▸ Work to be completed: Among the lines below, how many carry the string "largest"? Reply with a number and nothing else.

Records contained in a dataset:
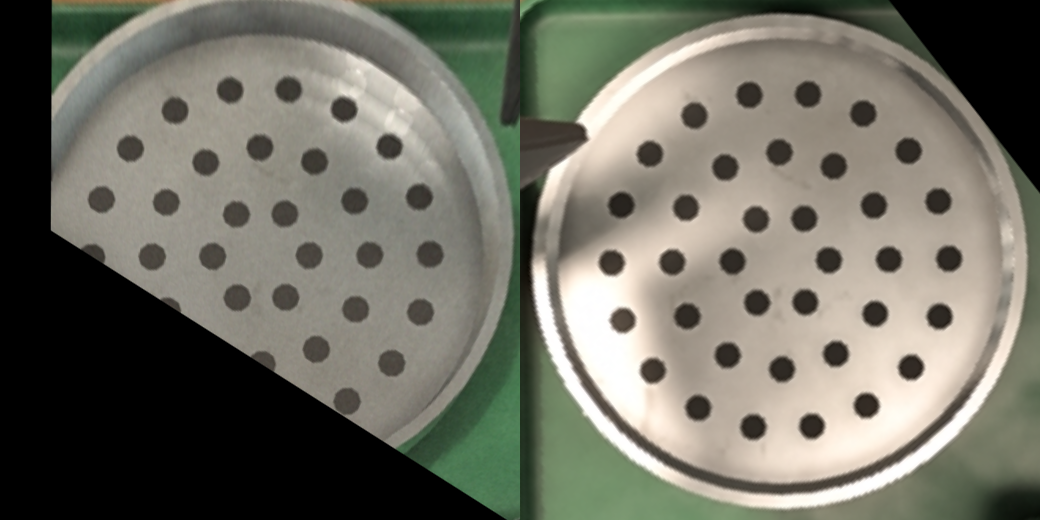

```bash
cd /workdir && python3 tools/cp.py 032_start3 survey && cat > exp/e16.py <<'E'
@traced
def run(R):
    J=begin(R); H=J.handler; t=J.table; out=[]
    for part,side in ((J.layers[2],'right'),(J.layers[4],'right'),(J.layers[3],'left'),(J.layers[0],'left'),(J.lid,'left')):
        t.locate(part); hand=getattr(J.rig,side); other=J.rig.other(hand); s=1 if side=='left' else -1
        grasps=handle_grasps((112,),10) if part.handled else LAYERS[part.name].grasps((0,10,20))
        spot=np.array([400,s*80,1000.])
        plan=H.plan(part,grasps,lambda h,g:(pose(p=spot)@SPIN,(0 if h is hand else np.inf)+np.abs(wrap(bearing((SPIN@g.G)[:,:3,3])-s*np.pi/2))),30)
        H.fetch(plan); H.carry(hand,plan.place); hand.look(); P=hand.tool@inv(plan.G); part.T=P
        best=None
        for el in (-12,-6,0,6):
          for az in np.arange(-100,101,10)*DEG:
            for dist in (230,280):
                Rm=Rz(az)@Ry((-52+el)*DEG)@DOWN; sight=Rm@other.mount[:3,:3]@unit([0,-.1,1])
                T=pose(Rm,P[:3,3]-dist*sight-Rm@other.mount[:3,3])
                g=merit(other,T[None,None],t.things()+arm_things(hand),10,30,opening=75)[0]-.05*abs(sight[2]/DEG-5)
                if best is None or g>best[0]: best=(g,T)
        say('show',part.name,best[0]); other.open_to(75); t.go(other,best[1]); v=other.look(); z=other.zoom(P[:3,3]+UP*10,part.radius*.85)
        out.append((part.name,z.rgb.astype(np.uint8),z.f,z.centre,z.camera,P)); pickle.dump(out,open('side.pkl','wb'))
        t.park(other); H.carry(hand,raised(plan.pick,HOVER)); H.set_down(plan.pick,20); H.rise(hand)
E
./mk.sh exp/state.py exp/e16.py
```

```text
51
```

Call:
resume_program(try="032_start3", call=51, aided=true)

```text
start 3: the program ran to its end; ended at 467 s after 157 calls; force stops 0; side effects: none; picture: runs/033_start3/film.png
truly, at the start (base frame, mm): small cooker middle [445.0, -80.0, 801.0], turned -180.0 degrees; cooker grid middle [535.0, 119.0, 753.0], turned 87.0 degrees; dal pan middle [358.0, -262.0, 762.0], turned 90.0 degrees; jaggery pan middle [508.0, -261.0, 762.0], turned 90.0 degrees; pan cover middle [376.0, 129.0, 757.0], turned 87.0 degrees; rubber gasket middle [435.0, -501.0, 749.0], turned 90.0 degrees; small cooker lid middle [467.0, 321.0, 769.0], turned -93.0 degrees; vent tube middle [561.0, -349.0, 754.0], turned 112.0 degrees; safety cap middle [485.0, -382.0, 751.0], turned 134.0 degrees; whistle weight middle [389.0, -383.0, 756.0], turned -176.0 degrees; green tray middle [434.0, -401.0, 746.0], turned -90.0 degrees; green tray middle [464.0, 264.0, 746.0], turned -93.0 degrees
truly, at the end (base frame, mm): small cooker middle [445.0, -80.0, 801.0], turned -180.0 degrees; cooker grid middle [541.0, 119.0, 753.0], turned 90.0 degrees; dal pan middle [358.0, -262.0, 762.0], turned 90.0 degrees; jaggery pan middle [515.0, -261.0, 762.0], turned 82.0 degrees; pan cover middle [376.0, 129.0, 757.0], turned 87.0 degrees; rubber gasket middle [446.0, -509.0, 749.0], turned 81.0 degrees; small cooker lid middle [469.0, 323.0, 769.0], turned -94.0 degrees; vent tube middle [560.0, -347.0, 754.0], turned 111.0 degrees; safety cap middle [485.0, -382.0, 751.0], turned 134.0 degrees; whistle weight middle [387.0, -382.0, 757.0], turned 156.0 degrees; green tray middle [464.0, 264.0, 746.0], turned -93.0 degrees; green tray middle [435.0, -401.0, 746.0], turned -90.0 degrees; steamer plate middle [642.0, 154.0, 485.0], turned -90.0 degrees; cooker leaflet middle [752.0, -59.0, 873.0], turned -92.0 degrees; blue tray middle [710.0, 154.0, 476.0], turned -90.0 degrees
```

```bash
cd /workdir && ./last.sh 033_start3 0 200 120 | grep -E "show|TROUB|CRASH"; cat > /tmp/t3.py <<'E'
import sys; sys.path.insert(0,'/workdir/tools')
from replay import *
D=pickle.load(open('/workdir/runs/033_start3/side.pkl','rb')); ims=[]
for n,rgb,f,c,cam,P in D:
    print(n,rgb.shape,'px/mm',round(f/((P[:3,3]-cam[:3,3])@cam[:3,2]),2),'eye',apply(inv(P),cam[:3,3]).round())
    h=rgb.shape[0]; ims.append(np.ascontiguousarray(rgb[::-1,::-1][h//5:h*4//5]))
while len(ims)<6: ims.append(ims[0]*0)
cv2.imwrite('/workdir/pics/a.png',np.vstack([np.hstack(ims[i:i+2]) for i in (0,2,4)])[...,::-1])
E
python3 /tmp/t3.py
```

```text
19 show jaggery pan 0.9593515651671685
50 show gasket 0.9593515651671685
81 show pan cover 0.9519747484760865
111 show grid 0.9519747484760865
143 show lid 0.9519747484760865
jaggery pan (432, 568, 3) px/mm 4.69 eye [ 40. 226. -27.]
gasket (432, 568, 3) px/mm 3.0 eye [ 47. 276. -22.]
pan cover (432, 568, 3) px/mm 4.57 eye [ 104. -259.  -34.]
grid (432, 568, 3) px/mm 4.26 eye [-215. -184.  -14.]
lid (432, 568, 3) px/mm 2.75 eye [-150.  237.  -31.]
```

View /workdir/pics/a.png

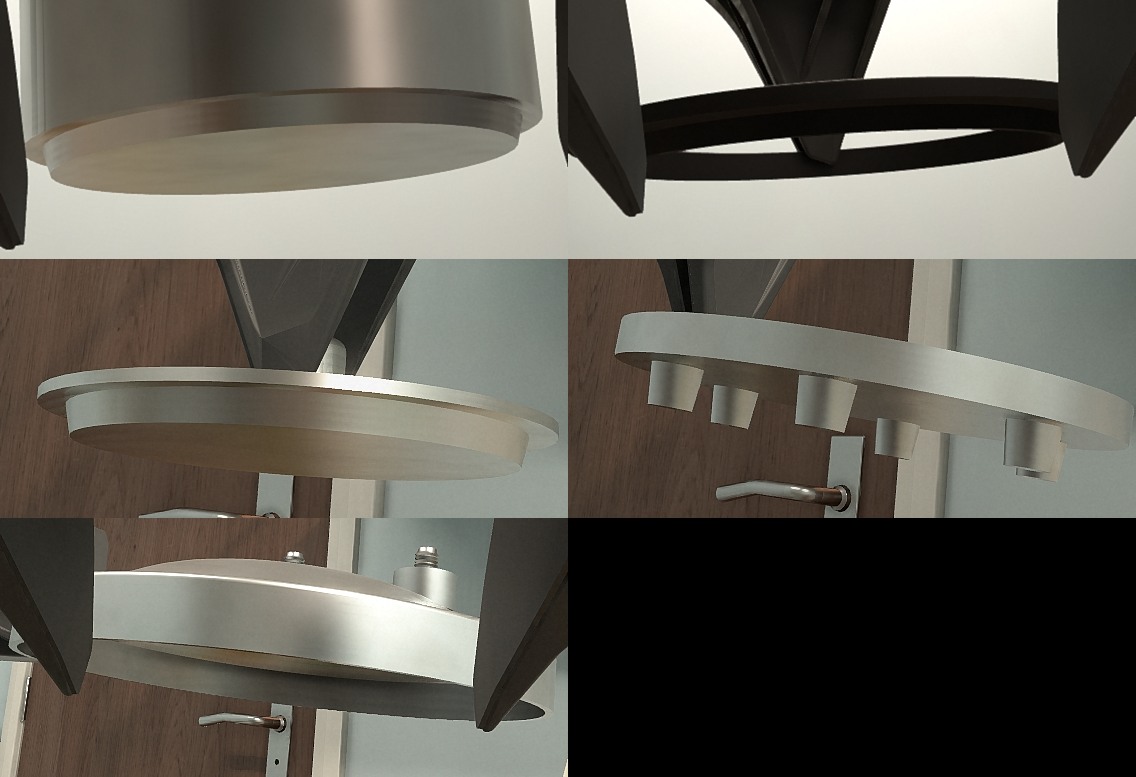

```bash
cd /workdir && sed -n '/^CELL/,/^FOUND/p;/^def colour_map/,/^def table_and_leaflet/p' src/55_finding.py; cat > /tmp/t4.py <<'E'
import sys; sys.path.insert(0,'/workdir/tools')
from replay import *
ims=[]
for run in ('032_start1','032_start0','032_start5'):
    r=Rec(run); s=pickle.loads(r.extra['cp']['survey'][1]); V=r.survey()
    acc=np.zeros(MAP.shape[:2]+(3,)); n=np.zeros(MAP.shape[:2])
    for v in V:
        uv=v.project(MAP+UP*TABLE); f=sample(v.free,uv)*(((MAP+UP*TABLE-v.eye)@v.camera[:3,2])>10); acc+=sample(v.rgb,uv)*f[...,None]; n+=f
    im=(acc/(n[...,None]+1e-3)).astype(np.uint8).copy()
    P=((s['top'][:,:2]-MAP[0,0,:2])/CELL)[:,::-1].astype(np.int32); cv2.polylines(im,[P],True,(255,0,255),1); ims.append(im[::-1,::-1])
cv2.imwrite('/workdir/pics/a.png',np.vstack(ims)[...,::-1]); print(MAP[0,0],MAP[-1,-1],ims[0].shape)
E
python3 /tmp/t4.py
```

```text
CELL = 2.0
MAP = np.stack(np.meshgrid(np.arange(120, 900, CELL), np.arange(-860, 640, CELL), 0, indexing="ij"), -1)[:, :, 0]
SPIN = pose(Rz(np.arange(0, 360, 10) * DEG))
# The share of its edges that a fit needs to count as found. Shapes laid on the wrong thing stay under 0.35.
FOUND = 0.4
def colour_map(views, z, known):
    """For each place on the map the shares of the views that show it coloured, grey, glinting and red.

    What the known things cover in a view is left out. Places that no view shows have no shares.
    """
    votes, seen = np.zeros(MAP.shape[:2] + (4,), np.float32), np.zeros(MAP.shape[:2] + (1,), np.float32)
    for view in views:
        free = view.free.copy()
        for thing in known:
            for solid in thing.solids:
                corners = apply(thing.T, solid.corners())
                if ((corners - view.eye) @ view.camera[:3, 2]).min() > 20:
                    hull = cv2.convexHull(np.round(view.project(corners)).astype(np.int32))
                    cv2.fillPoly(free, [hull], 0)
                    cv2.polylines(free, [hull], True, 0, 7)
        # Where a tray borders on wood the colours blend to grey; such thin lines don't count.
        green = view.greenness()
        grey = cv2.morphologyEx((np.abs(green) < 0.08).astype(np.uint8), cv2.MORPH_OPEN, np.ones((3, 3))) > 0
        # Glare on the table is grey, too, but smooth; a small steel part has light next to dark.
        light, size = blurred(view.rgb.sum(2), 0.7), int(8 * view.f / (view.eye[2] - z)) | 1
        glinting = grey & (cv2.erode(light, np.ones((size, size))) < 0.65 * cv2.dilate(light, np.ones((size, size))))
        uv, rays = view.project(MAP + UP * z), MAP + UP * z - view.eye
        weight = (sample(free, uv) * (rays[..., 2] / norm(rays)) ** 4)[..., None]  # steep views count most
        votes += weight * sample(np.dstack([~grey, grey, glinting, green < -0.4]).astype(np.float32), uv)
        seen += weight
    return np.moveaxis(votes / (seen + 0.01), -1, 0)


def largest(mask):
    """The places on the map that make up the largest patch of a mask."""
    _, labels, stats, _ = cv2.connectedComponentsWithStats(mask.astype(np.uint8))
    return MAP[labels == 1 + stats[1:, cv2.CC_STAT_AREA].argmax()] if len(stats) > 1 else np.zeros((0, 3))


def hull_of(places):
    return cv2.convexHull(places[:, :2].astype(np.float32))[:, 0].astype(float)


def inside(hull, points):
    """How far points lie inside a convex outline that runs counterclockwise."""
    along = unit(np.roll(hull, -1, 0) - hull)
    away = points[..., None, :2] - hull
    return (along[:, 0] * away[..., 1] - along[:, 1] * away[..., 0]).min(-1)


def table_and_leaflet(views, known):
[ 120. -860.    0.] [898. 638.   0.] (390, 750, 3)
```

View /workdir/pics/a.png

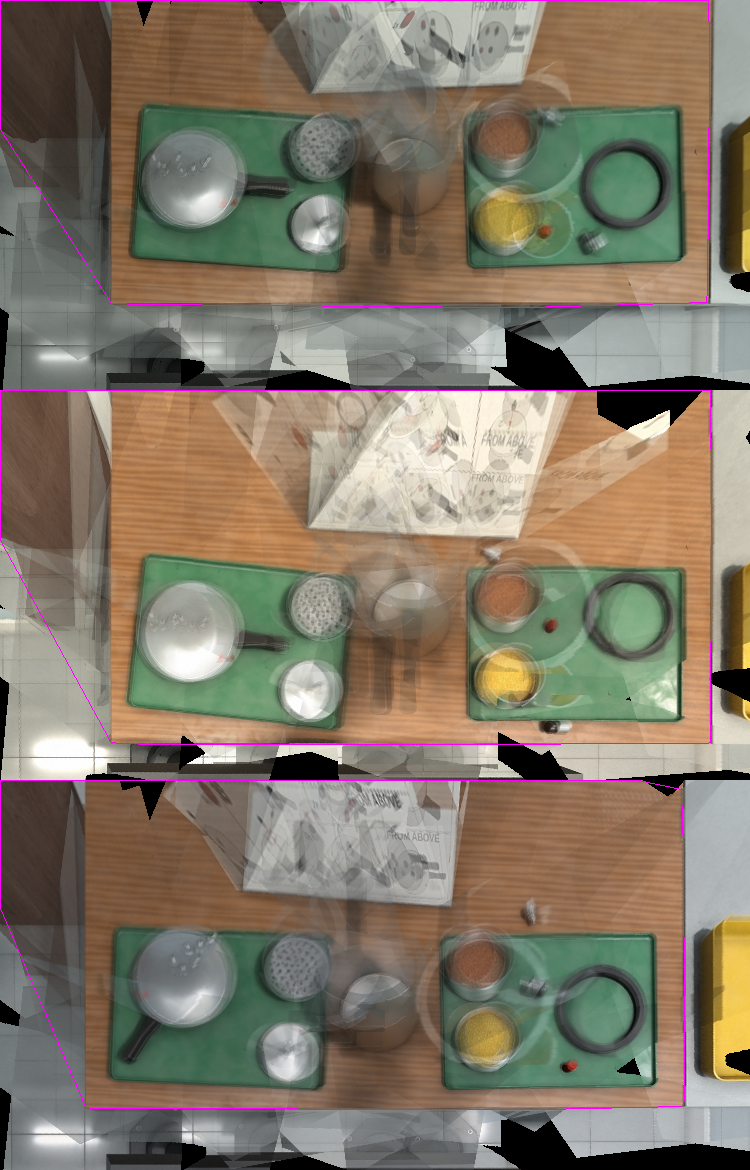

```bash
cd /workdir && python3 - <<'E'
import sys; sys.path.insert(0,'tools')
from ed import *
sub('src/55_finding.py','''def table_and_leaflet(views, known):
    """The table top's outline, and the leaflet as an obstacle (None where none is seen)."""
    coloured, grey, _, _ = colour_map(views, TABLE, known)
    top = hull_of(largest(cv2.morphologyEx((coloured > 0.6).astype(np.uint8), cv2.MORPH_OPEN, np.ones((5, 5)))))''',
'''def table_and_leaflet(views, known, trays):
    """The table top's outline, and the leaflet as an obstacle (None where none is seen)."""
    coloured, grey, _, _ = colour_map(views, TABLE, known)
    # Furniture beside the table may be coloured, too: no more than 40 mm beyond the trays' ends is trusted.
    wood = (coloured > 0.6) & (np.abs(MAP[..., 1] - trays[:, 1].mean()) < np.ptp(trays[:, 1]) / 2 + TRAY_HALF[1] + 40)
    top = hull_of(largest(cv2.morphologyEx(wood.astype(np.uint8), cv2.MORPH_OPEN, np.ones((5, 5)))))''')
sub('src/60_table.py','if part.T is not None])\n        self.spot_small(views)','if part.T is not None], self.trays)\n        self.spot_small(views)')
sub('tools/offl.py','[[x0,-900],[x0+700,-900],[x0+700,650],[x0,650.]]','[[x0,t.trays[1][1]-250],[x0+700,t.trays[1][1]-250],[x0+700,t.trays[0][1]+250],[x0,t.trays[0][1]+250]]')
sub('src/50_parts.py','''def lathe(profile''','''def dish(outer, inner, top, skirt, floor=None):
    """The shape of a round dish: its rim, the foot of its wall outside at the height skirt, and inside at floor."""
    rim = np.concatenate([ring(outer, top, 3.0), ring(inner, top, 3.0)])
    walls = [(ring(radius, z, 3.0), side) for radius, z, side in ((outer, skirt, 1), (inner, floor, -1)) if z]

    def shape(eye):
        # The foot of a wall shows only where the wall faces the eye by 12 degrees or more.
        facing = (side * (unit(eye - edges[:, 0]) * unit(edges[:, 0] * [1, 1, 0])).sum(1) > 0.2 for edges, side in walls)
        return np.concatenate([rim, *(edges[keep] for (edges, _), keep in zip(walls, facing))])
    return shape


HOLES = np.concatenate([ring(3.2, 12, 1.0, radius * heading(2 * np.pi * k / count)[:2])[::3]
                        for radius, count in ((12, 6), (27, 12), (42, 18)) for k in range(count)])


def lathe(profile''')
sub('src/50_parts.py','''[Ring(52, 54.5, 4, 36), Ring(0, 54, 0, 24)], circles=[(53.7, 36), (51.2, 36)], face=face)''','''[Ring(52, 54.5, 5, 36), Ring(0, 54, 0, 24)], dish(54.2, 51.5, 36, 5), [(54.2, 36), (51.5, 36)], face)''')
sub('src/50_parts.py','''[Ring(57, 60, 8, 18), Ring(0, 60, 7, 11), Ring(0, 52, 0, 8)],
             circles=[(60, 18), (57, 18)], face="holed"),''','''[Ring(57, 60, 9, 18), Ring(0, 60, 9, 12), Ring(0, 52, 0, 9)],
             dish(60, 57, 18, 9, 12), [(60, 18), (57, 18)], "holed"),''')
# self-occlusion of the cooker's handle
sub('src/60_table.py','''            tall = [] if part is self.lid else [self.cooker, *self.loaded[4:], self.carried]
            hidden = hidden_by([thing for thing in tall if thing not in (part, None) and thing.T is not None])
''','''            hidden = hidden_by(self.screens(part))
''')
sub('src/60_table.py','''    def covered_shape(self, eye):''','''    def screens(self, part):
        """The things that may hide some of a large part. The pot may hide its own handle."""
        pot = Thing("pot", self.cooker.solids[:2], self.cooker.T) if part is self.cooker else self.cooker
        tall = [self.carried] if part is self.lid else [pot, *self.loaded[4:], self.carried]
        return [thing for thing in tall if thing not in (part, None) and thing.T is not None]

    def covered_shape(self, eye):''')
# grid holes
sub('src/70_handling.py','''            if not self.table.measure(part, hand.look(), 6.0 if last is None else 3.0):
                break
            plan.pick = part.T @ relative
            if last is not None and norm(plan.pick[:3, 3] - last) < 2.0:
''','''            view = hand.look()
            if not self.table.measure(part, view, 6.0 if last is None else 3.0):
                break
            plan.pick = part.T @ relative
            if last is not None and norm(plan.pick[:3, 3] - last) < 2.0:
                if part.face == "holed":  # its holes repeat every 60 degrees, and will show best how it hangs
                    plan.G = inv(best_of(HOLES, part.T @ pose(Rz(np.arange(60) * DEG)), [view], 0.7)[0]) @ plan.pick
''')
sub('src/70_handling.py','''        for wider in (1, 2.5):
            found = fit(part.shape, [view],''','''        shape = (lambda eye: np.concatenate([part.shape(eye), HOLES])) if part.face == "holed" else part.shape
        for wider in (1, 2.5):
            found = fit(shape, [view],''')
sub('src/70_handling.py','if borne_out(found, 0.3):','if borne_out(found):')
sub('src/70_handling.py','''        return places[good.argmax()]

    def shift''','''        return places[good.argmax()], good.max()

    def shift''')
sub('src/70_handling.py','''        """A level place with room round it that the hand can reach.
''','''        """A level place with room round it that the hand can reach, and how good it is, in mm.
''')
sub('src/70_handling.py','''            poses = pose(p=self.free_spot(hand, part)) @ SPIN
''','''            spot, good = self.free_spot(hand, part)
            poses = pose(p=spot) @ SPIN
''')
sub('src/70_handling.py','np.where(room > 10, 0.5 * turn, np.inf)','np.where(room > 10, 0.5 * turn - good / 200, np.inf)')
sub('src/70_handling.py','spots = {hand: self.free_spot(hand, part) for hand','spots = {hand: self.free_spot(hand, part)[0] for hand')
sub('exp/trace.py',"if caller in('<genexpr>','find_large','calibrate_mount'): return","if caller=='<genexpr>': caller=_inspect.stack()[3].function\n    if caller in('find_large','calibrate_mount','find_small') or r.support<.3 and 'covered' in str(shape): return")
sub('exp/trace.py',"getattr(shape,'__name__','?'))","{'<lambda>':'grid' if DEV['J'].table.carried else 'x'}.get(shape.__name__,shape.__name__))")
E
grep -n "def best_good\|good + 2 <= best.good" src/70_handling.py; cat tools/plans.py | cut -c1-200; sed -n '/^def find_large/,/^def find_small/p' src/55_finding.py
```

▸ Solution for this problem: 4